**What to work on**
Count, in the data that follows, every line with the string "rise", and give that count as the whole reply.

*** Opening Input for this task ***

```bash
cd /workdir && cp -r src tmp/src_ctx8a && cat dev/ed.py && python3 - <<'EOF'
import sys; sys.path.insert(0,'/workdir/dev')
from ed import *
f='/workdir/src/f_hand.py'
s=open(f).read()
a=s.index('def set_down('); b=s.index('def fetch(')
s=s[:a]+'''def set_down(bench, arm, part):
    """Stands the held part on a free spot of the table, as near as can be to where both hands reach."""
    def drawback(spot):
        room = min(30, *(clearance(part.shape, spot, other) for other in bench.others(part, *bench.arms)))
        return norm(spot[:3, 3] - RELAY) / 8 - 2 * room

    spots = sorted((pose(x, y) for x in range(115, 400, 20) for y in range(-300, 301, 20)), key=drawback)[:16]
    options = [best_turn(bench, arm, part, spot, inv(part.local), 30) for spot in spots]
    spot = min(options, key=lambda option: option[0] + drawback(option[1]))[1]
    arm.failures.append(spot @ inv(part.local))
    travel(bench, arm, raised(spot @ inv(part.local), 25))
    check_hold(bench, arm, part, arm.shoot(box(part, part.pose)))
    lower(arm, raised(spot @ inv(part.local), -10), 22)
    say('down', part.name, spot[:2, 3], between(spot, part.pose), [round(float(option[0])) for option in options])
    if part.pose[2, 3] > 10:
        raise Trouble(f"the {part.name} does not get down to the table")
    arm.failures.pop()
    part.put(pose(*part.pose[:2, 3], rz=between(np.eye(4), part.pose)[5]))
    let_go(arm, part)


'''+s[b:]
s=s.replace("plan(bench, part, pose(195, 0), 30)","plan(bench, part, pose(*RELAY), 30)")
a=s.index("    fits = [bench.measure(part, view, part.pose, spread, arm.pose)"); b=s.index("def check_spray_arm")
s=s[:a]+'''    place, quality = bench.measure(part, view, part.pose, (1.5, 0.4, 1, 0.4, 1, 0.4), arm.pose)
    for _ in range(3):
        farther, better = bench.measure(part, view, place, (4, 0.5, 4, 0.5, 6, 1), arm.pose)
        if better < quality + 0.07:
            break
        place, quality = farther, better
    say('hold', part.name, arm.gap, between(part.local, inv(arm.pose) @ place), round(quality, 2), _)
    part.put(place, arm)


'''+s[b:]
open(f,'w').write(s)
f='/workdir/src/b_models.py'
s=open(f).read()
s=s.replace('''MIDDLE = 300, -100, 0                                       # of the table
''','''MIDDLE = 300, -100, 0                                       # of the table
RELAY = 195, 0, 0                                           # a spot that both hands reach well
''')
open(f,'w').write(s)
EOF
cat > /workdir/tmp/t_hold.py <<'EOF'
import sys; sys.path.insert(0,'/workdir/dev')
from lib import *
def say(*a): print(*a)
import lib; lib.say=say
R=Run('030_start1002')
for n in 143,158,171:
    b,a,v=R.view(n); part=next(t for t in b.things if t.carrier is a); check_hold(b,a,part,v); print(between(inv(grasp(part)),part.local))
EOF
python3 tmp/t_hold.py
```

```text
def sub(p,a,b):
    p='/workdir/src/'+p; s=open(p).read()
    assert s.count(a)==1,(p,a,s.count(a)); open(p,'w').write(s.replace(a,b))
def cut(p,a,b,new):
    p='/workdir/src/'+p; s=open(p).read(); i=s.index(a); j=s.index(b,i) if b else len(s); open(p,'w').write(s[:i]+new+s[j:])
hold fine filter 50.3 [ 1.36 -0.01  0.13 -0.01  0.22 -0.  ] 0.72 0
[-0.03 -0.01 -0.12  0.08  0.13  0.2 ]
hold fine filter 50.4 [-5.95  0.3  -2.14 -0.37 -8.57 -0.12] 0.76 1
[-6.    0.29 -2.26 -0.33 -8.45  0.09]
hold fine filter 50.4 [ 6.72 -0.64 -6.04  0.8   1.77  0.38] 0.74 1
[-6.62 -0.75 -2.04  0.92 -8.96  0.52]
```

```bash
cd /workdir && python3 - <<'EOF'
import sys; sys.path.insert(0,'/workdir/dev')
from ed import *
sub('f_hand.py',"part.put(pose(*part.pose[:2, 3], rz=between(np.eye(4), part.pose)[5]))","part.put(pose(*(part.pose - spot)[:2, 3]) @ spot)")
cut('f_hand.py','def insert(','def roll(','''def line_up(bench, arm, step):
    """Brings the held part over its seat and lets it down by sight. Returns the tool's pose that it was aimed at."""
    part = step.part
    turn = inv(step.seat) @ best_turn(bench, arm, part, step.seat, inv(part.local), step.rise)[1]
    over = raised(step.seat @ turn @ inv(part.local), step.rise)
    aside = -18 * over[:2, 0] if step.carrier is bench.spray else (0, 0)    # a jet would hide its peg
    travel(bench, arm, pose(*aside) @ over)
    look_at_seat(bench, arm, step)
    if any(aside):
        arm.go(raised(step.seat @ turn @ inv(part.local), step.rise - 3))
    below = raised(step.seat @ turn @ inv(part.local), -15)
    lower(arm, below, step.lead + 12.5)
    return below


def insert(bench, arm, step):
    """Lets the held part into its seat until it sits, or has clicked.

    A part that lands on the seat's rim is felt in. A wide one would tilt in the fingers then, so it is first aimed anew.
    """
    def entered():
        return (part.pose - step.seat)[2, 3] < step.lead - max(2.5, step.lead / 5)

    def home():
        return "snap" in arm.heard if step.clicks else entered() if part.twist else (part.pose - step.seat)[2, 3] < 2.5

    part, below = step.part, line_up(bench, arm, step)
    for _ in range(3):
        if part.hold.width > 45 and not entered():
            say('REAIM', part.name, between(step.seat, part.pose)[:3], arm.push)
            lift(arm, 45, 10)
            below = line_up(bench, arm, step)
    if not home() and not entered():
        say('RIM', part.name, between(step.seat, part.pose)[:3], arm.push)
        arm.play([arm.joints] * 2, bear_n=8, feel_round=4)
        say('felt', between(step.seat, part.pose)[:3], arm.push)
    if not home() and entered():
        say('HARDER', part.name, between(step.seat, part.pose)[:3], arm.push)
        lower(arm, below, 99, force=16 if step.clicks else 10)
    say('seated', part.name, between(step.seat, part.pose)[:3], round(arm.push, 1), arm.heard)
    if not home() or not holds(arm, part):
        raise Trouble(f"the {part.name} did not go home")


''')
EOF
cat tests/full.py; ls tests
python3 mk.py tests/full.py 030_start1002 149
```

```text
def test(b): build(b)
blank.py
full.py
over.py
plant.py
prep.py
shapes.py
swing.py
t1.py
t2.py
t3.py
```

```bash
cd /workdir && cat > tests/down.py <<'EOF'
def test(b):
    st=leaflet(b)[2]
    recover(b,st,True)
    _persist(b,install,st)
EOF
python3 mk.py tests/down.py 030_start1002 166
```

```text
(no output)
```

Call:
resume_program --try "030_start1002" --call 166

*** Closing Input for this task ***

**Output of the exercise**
3